I have someone whom I love dearly. She makes me smile so hard… So I tell her I love her as much as I can. Its too bad that covid has led to our relationship existing from such a distance but we strive to keep our sacred love and happiness alive. I can be patient.

I am happy! My room is now a pink little nest in which I find great comfort. The weather has been much cooler the past week which calms the mind during the summer heat. I also have quit smoking; something I wasnt sure would ever happen. Drinking is one thing but ciggarettes are a bitch! Go me…

Thats all for now

-Nina

An about me moment…

93788319_160438078654141_4619915437759528960_n[1]

For those who don’t know me… Im 31 years old

Im a trans girl. Living in Vancouver Canada

And my name. Is Nina.

I believe in the dhamma of Budda.

My story is too complex to tell, or… perhaps is now is not the time but maybe one day I’ll be able to share with you my all…. but for now my poetry will have to do.
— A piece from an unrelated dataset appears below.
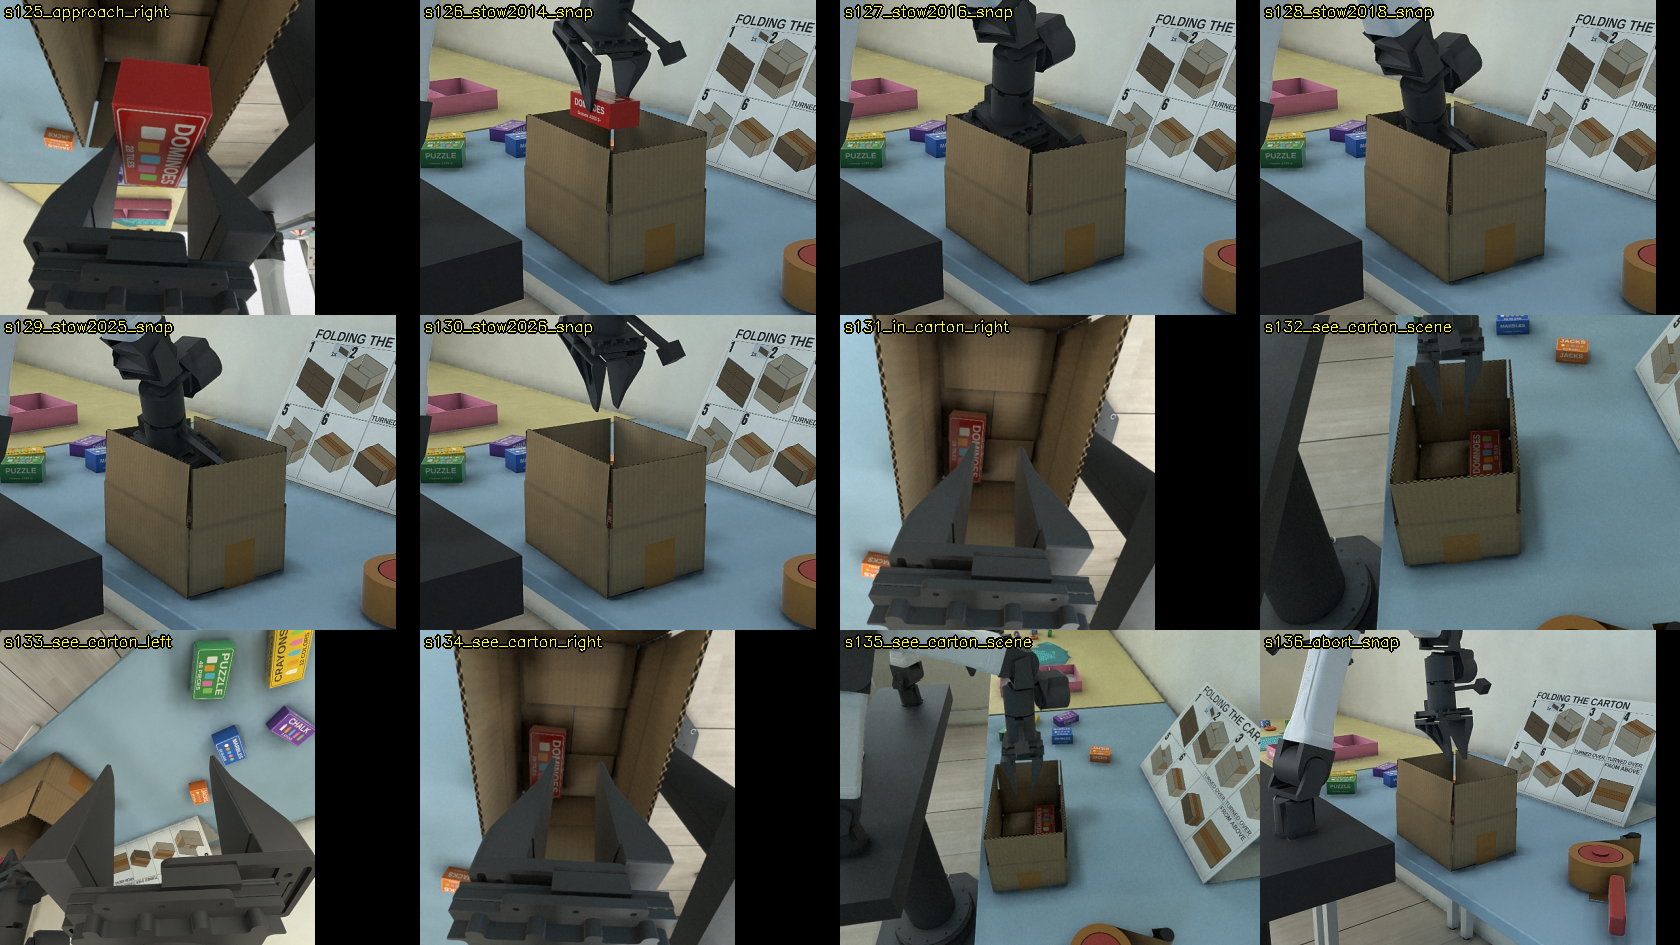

Some of the things that I can tell you however… I most certainly will… I still have a love for hip hop www.youtube.com/user/innashademusic

I have done a couple little things in the past few months but nothing serious

Poetry which you will always find here I have no other place for it…

I do some modeling and art on Instagram:

www.instagram.com/suspectnina

And if you truly desire to befriend me my facebook link is

https://www.facebook.com/nina.cassie.vestergaard

Today as the rain pours in my city wordpress is a refuge from the cold and damp of a city half boarded up and covered in street art. I had recently left town and when I finally returned looking over Vancouver I remember why I love this place so much. Its a magic place…

I love Vancouver street photography…. One of my friends takes a lot I wonder if he has a website… Uno momento… Found it!

https://www.instagram.com/aspiringmedia/

Oh heres one more….

More of a Vancouver Graffiti link… Im obsessed with graff and streetart and this guy takes (the best shots)

https://www.instagram.com/craige13/?hl=en

Since I transitioned many years ago my life has substancially improved. Although I end up moving from place to place I am always in balance with what it is to live in such a way. Every good and bad… simply another opportunity. It is what it is.

I came here to rant a little about myself and I think thats good for now.

Thanks for stopping by!

 

Drowned sorrows

I am an addict; since twelve

Ive delved.

Weed, crack, heroin, crystal, mushrooms, lsd

More than all of these

Alcohol consumes me

I consume it; fluent in being a nuisance

Constantly picking up shattered pieces

My hands and heart are bleeding

The world seems iced and freezing

Do I still have meaning

Purpose

Am II worthless

These are the questions I ask Looking back at my past

Im trying so hard to keep compusure

Trauma upon trauma with no closure

My central nervous system is shot

So im constantly nervous

Everybody thinks Im happy but that’s just a surface

Im not trying to complain we all have pain

I wanna remain on this plain of love and gains

Music and poetry; the essence of me knowing me

That Im not such a terrible girl

That’s I have so much to offer the world

But Im crying out for help to all my friends and love

I cant do this alone sometimes Im looking above

Can god help me out a bit

Ive fallen and I can never seem to get out of it

A rhyming rant chant of the addict

Sobriety day one; let me have a crack at it.